In large part, the controversy has centred on the status of the Nahj al-balāgha,[1] the principal text containing the Imam’s sermons, letters and sayings. This text will be the most important of the primary sources referred to in the essays making up the present book. The Nahj was compiled by al-Sharīf al-Raḍī (d. 406/1016), a renowned Shi‘i scholar of ʿAbbāsid Baghdad.[2] He compiled the text from all the sources available to him, often travelling great distances in search of material attributed to Imam ʿAlī He collected whatever he could find in the way of quoted sermons, letters, testaments and short, aphoristic sayings, selecting for the Nahj those which he deemed to be the most important in literary terms. The result a text which is something of a patchwork, with no clear order, either in chronological or thematic terms. Some sermons are clearly fragments of larger discourses that are missing, but which are included nonetheless in the collection. But, as attested by all the greatest authorities on Arabic literature,[3] the style remains the same throughout. An unsurpassable elegance dovetails with profundity of meaning to make this text a veritable model of Arabic balāgha (eloquence) down through the ages to the present day. 2In the words of possibly the most important of all the commentators of the Nahj al-balāgha, Ibn Abi’l-Ḥadīd (d. 655/1257 or 656/1258), the Imam’s utterances were regarded as ‘below the speech of the Creator but above the speech of creatures (dūna kalām al-khāliq wa fawqa kalām al-makhlūqīn)’.[4]

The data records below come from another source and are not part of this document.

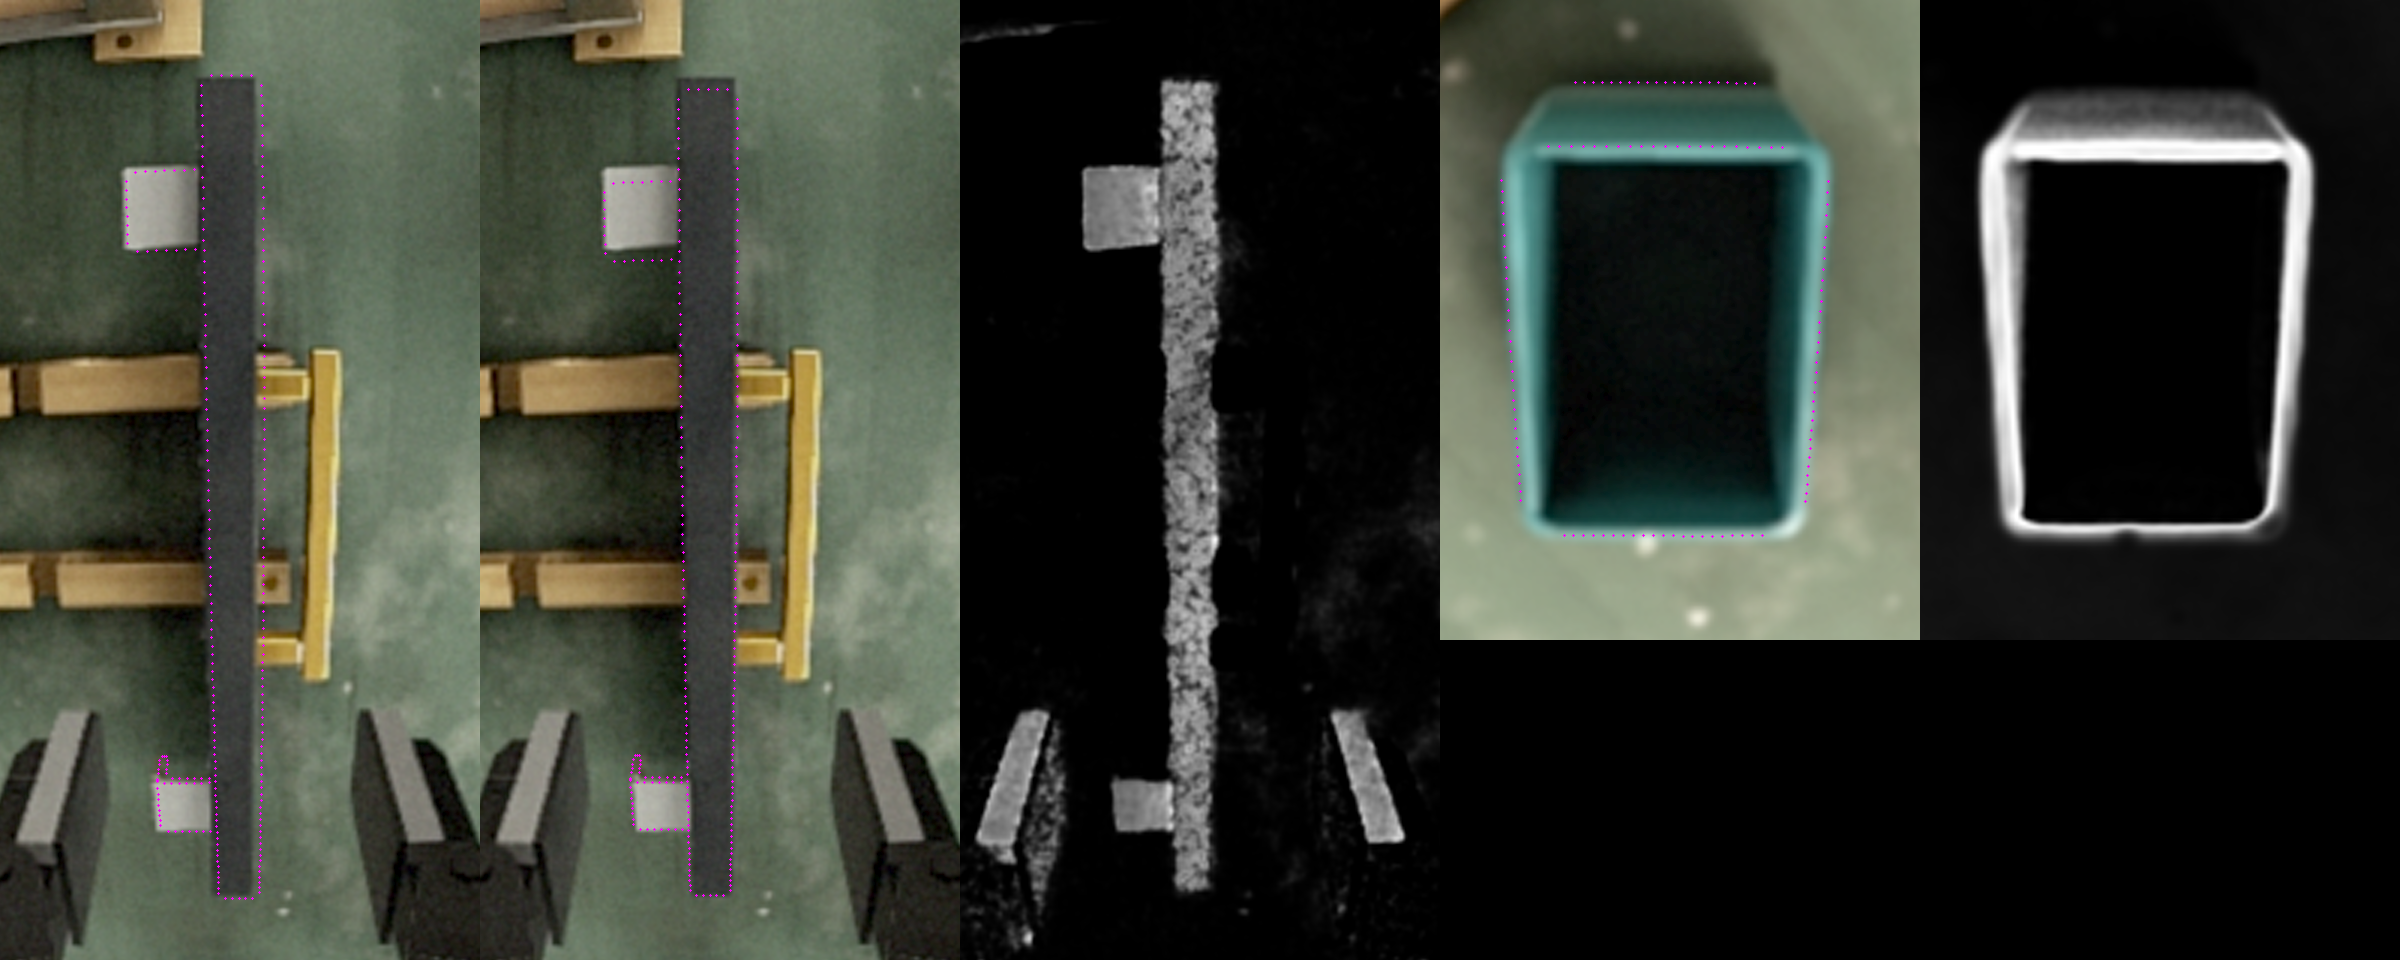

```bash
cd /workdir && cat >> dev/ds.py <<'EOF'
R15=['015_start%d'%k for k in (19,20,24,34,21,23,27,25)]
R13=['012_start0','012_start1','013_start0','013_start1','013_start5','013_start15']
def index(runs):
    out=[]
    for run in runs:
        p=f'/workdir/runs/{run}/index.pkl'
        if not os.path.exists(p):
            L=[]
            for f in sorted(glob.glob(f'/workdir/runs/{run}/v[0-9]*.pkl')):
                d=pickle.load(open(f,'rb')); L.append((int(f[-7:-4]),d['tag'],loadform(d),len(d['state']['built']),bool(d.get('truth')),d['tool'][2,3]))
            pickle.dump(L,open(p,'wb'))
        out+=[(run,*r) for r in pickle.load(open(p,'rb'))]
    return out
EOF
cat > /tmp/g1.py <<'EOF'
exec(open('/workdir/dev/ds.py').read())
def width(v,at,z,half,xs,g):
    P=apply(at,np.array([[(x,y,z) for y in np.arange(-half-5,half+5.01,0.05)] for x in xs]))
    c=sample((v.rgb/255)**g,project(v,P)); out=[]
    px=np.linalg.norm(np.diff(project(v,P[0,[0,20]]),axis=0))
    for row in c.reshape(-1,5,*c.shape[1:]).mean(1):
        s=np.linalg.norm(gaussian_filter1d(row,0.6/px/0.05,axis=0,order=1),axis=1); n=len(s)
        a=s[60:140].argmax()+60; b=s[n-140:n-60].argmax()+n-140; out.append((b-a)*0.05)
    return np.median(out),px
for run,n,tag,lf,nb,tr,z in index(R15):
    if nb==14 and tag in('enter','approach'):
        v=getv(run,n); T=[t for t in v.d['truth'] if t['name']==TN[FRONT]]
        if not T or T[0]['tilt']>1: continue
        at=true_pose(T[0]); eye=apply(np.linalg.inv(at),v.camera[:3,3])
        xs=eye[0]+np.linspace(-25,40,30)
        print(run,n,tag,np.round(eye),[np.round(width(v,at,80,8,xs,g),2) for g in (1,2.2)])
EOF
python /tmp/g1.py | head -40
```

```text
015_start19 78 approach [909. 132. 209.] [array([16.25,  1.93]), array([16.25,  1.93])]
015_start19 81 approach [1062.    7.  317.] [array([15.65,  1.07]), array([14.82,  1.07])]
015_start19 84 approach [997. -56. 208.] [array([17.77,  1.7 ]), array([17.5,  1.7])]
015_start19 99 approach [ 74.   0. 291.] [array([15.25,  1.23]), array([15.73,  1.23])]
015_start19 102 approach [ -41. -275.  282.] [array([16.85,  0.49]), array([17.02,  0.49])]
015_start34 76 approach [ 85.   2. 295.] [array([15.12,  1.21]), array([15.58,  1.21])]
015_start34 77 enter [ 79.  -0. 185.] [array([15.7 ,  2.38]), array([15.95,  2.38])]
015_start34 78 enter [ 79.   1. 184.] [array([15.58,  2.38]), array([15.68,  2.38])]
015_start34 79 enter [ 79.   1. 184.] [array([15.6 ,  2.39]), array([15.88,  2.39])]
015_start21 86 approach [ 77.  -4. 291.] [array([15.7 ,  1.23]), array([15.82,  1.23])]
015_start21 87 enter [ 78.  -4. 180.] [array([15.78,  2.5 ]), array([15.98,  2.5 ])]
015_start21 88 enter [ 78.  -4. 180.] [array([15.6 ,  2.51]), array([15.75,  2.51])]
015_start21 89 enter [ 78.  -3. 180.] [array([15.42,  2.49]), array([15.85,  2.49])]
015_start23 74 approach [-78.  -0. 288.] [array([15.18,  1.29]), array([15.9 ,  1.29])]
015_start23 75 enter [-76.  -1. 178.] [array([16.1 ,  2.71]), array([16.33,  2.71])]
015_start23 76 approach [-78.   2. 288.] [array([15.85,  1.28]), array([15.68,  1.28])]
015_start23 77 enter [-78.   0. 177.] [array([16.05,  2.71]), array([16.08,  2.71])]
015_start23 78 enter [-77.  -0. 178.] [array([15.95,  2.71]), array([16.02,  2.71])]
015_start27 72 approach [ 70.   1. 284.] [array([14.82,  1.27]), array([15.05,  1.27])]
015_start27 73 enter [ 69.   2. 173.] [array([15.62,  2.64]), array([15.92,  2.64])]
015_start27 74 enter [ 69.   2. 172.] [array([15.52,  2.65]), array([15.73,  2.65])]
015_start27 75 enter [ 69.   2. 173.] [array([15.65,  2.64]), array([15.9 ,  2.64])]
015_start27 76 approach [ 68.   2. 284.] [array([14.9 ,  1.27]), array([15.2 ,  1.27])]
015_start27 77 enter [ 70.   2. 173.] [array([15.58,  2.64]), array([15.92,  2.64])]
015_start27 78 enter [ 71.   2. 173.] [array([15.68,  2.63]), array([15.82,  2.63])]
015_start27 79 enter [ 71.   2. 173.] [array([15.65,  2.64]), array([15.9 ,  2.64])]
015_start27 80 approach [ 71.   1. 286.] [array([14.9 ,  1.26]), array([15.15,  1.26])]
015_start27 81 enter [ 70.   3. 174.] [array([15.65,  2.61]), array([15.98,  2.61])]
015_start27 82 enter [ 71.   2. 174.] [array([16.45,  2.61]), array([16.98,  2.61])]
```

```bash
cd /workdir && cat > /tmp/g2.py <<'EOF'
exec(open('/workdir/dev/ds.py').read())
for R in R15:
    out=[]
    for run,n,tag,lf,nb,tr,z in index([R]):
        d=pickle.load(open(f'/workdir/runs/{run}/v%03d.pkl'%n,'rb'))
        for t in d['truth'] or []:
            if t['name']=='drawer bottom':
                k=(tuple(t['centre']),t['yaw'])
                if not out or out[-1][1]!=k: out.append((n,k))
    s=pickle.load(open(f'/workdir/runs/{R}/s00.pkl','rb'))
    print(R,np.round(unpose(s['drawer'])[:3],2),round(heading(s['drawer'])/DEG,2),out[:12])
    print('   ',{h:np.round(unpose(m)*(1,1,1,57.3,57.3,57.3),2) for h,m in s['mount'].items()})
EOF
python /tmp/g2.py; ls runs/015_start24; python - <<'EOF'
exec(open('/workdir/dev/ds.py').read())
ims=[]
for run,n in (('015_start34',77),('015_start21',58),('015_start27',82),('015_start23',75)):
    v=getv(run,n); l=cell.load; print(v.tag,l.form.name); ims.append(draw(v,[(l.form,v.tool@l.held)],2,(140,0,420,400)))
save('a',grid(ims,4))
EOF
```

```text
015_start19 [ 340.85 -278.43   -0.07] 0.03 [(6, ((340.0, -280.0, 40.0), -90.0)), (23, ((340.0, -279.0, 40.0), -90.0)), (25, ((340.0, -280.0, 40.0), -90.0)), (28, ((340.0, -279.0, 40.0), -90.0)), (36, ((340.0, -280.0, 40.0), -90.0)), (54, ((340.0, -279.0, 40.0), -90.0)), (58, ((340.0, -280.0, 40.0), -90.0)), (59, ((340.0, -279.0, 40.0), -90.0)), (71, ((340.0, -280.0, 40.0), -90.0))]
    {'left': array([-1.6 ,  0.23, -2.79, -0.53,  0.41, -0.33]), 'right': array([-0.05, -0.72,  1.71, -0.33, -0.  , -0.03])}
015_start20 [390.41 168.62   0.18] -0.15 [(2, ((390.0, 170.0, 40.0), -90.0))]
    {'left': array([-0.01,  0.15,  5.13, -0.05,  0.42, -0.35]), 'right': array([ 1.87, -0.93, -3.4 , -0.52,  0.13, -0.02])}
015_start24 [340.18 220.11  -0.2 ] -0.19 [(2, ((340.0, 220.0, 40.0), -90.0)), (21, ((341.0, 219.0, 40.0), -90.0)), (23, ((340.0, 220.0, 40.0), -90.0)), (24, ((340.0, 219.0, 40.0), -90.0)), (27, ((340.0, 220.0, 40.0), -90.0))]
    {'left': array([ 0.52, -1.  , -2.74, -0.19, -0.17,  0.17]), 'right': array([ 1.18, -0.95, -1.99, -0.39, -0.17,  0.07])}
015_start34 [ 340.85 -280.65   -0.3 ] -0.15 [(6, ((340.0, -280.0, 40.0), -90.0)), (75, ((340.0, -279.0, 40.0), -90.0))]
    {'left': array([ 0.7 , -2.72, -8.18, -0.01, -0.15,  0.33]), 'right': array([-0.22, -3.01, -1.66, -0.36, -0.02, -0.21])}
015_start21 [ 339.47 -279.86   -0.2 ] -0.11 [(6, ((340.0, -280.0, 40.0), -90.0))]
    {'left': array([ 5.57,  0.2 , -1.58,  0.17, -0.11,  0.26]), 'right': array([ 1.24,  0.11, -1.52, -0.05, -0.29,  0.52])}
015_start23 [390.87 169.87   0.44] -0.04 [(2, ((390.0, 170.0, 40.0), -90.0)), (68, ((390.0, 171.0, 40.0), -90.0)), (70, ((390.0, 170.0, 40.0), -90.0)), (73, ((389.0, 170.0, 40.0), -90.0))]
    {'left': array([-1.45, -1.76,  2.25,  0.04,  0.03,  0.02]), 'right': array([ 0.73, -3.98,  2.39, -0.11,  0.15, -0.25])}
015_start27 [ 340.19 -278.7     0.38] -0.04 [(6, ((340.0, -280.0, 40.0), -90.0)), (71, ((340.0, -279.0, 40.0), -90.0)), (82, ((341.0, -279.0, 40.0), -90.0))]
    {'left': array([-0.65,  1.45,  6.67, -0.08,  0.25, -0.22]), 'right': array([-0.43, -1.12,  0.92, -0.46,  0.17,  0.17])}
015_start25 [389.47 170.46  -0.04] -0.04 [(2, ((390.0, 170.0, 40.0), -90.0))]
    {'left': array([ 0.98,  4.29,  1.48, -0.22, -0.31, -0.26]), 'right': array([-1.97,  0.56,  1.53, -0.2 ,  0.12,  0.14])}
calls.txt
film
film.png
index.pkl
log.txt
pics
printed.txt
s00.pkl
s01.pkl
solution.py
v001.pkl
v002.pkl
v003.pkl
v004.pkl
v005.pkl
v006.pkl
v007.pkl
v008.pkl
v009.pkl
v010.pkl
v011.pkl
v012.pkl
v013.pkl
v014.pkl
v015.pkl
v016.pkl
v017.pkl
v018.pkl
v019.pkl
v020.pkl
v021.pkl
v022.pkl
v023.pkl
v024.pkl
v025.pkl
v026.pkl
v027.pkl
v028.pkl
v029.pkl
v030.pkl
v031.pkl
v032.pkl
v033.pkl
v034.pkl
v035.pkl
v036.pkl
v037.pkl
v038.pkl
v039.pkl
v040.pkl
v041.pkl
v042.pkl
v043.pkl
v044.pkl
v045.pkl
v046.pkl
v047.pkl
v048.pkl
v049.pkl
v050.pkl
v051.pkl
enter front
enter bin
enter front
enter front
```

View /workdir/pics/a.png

Al-Raḍī’s intentions in putting this work together were literary, ethical and spiritual; he did not intend it to be a collection of teachings within the legal and formal disciplines of jurisprudence and ḥadīth. Thus, he did not provide isnāds, that is, detailed lists of the names of the transmitters of the sayings and sermons, nor did he cite the names of the sources he used, since al-Raḍī’s principal aim was to edify and inspire, not to corroborate and authenticate. For well over two centuries after its compilation, the authenticity of the Nahj al-balāgha as a text recording Imam ʿAlī’s sermons, letters and sayings was not questioned. So many of the sources from which al-Raḍī drew were sufficiently well-known that the absence of the chains of transmitters in the Nahj did not seriously affect its credibility.[5] However, with the gradual loss or disappearance of many of these sources, this shortcoming in the ‘technical apparatus’ of the work became the basis for questioning the authenticity of its attribution to ʿAlī. It was the biographer Ibn Khallikān (d. 681/1283) who first cast doubt on the status of the text, stating, among other things, that it was probably al-Raḍī himself, or his brother, al-Murtaḍā, who was the actual author.[6]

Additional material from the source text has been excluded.